Les implications financières et sportives ne peuvent être surestimées. Atteindre la phase de ligue injecterait des dizaines de millions d'euros dans les caisses de Lyon, des fonds cruciaux pour un club encore en train de naviguer dans les réalités financières post-pandémie. Cela fournirait également la visibilité mondiale qui aide au recrutement et à la rétention des joueurs. L'échec, en revanche, n'est pas catastrophique mais comporte une piqûre distincte. La nouvelle structure de l'UEFA garantit que les perdants du parcours de qualification de la Ligue des champions tombent directement dans la phase de ligue de la Ligue Europa. Ce filet de sécurité garantit du football européen au moins jusqu'en janvier, mais la Ligue Europa représente une baisse de prestige et de revenus. Pour un club de la stature de Lyon, habitué aux hymnes de la Ligue des champions, une chute vers les jeudis soir semblerait un revers, même si elle offre une réelle chance de remporter un trophée.

Historiquement, la relation de Lyon avec les qualifications de la Ligue des champions a été mitigée. Le club a navigué sur des parcours similaires en 2014-15 et 2015-16, atteignant avec succès la phase de groupes à chaque fois après des triomphes en barrages. Plus récemment, une phase d'entrée directe a masqué des vulnérabilités sous-jacentes. Maintenant, l'exigence est une adaptation rapide à la philosophie de Fonseca, qui met l'accent sur une construction structurée et une solidité défensive – des qualités testées dans le football à élimination directe. Le tirage au sort du 20 juillet ne désignera pas seulement les adversaires, mais façonnera également la planification de la pré-saison : les matchs amicaux, les camps d'entraînement et les transactions de transfert seront tous calibrés en fonction des défis tactiques spécifiques à venir. L'équipe de recrutement du club, dirigée par le groupe Eagle Football de John Textor, doit équilibrer ambition et pragmatisme, sachant qu'une mauvaise performance pourrait compromettre des mois de travail.

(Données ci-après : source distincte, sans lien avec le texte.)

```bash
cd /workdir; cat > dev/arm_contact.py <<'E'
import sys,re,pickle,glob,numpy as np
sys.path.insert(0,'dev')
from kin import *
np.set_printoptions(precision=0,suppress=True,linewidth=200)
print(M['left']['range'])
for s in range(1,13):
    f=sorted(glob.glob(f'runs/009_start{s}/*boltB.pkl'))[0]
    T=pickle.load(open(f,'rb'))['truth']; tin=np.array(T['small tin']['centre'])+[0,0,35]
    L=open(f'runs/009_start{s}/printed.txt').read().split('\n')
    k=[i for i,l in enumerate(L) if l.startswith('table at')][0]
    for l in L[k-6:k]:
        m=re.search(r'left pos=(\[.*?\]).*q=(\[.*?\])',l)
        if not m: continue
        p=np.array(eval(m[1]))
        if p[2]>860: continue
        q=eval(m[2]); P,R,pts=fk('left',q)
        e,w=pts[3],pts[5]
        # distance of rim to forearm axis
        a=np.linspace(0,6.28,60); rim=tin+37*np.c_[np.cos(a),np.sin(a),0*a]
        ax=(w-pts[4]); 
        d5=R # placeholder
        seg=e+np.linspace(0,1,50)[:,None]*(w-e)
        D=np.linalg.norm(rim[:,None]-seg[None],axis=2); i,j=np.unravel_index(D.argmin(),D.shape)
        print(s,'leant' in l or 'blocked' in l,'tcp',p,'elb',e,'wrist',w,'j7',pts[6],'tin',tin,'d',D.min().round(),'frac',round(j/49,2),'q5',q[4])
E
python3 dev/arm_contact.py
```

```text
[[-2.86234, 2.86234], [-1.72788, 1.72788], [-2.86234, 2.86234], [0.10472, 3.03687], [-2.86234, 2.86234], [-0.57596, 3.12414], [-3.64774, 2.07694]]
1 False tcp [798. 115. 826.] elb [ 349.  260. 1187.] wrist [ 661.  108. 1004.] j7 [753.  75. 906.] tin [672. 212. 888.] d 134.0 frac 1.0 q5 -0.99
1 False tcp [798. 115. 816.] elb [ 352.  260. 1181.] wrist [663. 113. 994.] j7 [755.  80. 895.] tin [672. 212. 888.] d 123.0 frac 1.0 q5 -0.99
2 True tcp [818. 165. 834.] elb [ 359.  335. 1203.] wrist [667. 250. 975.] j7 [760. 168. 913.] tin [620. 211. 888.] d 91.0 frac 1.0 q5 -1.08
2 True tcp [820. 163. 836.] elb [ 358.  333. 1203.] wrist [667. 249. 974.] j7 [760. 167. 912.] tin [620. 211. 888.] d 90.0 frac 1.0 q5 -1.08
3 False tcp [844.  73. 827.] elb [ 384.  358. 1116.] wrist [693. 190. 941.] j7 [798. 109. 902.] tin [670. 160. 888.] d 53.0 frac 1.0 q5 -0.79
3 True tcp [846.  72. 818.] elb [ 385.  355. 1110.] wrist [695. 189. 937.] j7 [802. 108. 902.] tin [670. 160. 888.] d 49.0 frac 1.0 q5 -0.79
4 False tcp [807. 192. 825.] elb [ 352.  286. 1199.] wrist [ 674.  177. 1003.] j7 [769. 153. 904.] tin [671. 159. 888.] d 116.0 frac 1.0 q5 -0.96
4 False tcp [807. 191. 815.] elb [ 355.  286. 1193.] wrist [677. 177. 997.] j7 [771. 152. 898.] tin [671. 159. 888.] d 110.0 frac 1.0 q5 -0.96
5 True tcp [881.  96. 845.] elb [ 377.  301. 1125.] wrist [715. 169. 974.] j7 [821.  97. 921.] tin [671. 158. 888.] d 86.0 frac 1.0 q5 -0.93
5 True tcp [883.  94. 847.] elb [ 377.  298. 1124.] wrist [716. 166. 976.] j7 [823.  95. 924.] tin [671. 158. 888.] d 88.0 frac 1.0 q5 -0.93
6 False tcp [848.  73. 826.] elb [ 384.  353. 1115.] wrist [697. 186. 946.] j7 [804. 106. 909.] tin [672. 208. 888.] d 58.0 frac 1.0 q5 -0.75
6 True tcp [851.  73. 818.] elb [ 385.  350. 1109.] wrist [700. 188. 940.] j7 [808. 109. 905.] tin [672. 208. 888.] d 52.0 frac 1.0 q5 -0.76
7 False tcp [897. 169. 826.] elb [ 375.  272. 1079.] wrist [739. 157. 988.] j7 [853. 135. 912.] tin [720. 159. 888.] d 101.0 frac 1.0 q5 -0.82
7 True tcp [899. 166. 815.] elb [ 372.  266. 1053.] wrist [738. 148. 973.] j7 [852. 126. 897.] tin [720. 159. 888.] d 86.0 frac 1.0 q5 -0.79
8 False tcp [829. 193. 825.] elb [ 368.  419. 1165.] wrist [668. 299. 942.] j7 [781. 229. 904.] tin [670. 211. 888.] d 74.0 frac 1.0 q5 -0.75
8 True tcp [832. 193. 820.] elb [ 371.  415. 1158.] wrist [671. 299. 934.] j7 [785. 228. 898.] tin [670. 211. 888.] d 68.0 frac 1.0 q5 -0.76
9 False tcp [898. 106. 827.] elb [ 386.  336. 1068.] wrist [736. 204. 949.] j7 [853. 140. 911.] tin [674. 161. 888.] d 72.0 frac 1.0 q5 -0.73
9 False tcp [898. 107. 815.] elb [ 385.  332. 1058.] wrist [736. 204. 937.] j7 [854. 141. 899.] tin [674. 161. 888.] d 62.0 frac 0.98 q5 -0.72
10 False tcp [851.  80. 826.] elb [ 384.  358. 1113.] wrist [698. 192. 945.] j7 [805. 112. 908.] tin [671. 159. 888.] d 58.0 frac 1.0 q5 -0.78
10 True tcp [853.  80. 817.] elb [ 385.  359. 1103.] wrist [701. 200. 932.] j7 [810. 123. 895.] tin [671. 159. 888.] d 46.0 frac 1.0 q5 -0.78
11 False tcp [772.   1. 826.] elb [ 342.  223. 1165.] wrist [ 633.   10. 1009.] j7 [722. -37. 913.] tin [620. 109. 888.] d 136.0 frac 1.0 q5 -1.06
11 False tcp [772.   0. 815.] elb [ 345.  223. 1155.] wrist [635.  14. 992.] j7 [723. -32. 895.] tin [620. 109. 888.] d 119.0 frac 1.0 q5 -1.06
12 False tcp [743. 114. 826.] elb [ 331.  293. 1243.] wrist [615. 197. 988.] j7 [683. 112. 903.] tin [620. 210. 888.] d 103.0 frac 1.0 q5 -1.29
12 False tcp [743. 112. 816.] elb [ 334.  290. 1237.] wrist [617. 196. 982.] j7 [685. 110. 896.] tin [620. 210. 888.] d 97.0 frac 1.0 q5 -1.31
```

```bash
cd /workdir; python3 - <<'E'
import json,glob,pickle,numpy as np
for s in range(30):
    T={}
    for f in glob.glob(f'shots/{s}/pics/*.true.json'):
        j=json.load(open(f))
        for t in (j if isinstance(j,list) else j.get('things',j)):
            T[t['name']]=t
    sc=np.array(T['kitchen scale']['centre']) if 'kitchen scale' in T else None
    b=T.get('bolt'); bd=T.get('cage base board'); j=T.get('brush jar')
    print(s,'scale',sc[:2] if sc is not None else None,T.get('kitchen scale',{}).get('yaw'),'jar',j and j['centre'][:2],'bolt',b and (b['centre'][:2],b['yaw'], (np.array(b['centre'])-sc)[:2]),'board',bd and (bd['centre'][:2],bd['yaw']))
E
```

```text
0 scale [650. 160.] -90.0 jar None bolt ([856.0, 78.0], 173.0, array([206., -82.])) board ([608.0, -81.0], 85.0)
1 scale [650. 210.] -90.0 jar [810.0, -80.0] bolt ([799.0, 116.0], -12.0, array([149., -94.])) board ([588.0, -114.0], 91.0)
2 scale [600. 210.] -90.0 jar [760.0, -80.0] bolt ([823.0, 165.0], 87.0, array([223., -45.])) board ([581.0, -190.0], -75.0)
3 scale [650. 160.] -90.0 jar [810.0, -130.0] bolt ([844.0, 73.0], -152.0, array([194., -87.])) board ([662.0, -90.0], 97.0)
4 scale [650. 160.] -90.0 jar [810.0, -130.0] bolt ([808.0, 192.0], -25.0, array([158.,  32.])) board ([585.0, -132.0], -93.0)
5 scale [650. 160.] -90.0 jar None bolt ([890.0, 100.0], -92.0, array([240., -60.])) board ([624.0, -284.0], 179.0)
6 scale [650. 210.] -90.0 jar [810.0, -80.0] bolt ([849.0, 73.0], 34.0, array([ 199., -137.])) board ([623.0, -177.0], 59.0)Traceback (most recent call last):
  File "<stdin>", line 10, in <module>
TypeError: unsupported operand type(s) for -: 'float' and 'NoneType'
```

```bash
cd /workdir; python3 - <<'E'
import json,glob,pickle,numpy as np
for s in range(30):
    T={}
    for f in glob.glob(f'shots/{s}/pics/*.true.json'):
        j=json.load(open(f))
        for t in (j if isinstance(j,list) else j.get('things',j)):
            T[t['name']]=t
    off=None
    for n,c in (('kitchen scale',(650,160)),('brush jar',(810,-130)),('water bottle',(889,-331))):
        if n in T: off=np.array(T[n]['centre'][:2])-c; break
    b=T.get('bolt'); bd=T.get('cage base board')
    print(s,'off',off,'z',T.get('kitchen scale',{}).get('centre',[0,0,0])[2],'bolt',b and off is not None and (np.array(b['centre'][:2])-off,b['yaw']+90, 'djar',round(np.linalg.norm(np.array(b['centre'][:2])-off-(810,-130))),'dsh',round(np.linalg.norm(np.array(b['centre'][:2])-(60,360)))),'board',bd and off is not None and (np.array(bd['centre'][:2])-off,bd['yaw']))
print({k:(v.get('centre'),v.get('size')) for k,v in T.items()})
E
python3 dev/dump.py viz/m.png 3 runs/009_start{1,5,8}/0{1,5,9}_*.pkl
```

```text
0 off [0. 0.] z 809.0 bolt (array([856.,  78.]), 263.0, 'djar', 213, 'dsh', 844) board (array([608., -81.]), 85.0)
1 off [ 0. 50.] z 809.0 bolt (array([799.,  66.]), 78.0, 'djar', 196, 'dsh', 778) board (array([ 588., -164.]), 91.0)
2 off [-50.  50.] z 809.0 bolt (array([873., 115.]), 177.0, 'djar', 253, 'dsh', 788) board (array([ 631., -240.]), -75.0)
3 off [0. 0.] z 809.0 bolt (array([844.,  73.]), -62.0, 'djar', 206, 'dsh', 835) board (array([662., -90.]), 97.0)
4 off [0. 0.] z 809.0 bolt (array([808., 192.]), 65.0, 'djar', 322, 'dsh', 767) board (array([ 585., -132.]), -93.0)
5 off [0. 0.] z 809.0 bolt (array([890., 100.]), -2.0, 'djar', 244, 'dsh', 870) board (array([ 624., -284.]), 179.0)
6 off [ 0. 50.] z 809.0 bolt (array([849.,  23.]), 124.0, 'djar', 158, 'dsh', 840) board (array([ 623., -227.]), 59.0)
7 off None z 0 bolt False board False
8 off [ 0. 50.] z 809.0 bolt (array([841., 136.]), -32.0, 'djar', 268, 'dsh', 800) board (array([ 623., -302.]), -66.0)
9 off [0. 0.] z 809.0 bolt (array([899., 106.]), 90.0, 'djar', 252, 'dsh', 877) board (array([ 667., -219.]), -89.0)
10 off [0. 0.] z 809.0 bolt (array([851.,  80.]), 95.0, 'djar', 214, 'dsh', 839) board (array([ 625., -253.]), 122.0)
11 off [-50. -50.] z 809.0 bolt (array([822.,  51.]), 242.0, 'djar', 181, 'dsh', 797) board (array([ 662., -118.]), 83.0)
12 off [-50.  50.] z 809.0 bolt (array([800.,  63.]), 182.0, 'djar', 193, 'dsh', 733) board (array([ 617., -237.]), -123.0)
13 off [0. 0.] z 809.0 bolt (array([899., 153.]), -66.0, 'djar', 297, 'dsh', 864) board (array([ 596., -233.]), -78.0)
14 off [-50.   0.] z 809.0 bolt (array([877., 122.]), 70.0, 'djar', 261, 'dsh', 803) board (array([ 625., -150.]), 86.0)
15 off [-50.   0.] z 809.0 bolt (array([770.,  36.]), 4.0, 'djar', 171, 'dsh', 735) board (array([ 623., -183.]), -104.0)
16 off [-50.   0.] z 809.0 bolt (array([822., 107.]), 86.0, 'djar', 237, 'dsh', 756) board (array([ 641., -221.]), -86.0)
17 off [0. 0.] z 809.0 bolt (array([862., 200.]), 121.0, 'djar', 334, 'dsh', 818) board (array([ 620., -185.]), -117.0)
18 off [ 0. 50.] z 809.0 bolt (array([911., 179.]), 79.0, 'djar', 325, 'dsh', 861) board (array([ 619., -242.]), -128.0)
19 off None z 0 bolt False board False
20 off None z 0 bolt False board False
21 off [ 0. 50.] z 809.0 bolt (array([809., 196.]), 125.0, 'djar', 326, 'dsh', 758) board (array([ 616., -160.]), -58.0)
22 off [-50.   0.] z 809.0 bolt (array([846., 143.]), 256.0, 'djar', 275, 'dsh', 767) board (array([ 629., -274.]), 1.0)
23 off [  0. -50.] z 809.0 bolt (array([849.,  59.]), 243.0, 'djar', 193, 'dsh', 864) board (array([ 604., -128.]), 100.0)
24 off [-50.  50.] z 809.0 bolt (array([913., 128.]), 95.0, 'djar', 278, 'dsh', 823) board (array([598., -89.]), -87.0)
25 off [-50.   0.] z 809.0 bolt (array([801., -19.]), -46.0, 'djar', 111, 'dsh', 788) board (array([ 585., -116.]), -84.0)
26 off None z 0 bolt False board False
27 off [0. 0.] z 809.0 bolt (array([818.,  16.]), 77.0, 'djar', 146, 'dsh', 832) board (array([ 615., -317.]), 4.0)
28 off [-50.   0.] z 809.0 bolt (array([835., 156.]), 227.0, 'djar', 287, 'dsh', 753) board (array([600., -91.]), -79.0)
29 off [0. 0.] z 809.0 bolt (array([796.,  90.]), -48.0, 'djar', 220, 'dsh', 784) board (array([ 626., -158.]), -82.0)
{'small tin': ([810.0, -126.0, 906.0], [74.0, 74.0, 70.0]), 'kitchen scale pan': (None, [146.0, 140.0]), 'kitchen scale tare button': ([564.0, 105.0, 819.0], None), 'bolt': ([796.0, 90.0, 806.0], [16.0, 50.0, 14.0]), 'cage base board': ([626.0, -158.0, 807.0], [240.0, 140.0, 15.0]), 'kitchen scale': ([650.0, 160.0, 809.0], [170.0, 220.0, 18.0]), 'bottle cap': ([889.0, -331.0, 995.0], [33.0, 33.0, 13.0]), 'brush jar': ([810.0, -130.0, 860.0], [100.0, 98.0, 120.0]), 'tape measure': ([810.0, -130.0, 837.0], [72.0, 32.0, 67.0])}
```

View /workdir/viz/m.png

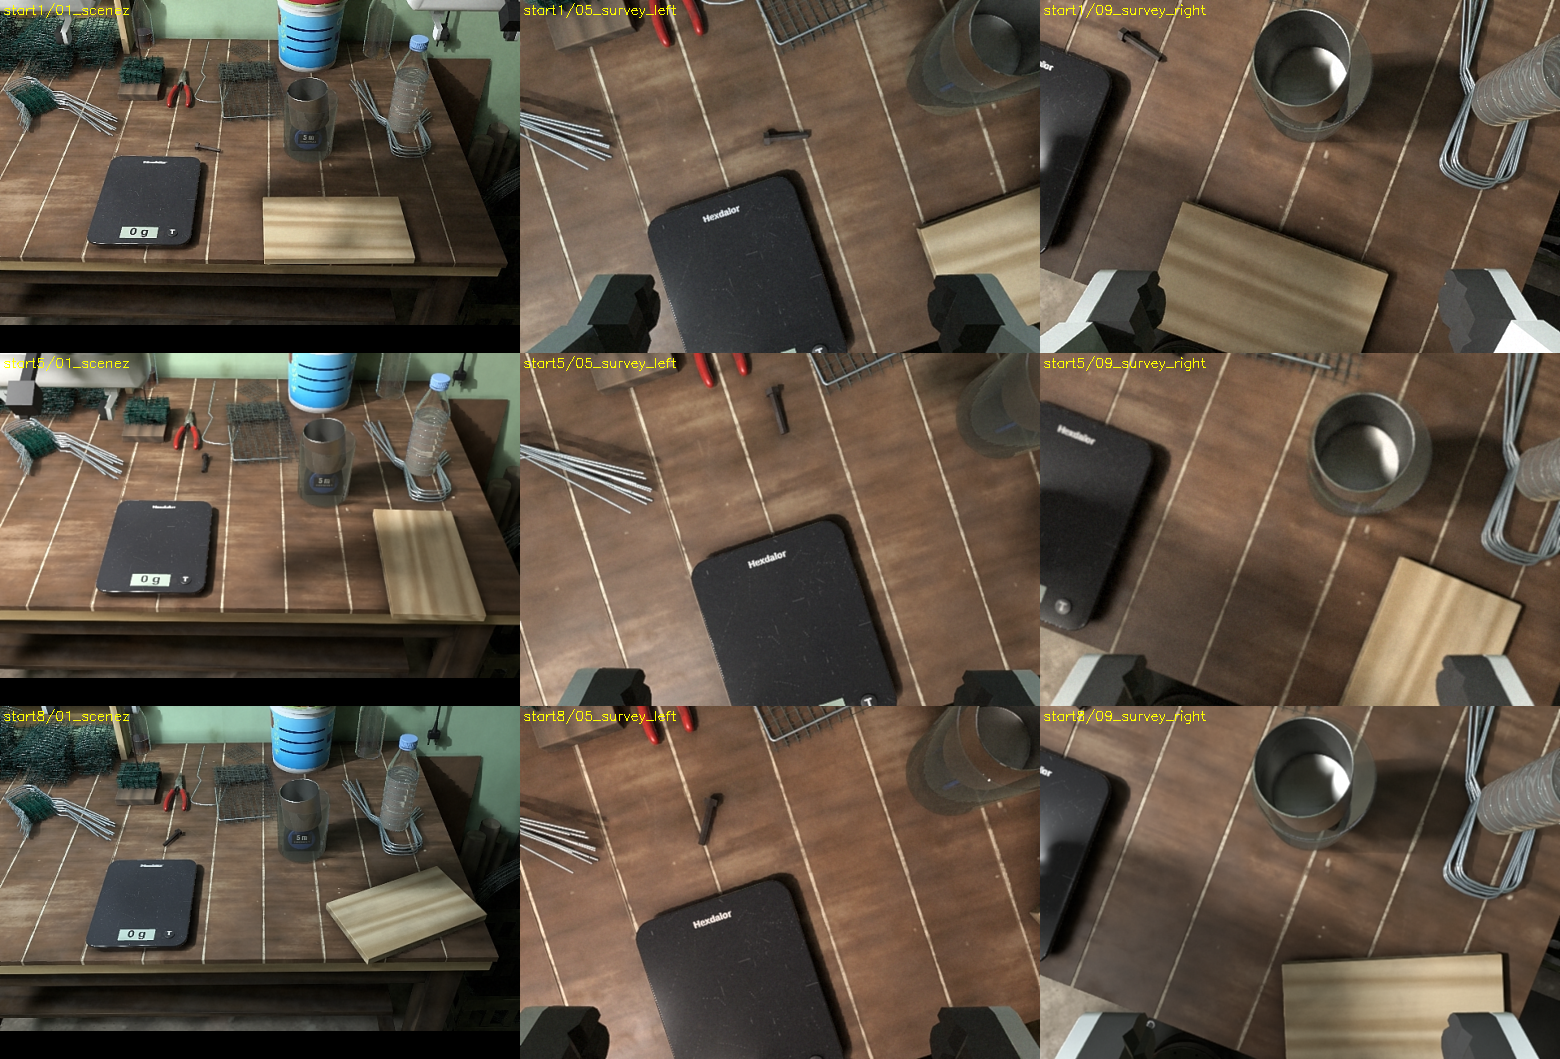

Au-delà de Lyon, les enjeux s'étendent à la bataille du coefficient du football français. Avec les Pays-Bas et le Portugal aux trousses, chaque point gagné en qualifications pourrait s'avérer décisif dans la course aux places supplémentaires en Ligue des champions à l'avenir. Le progrès de Lyon, ou son absence, aura des répercussions sur le classement collectif de la Ligue 1. La ligue a besoin que tous ses représentants soient performants, surtout avec le nouveau modèle suisse de la Ligue des champions qui exige des effectifs plus profonds et des résultats constants. Pour Fonseca, le défi est clair : négocier un chemin au-delà de six peaux de banane potentielles, puis conquérir un barrage, tout en construisant une équipe capable de rivaliser au niveau national. L'été de l'anxiété ne fait que commencer, et le 20 juillet marque le premier vrai test de la détermination de Lyon. D'après les informations de L'Equipe.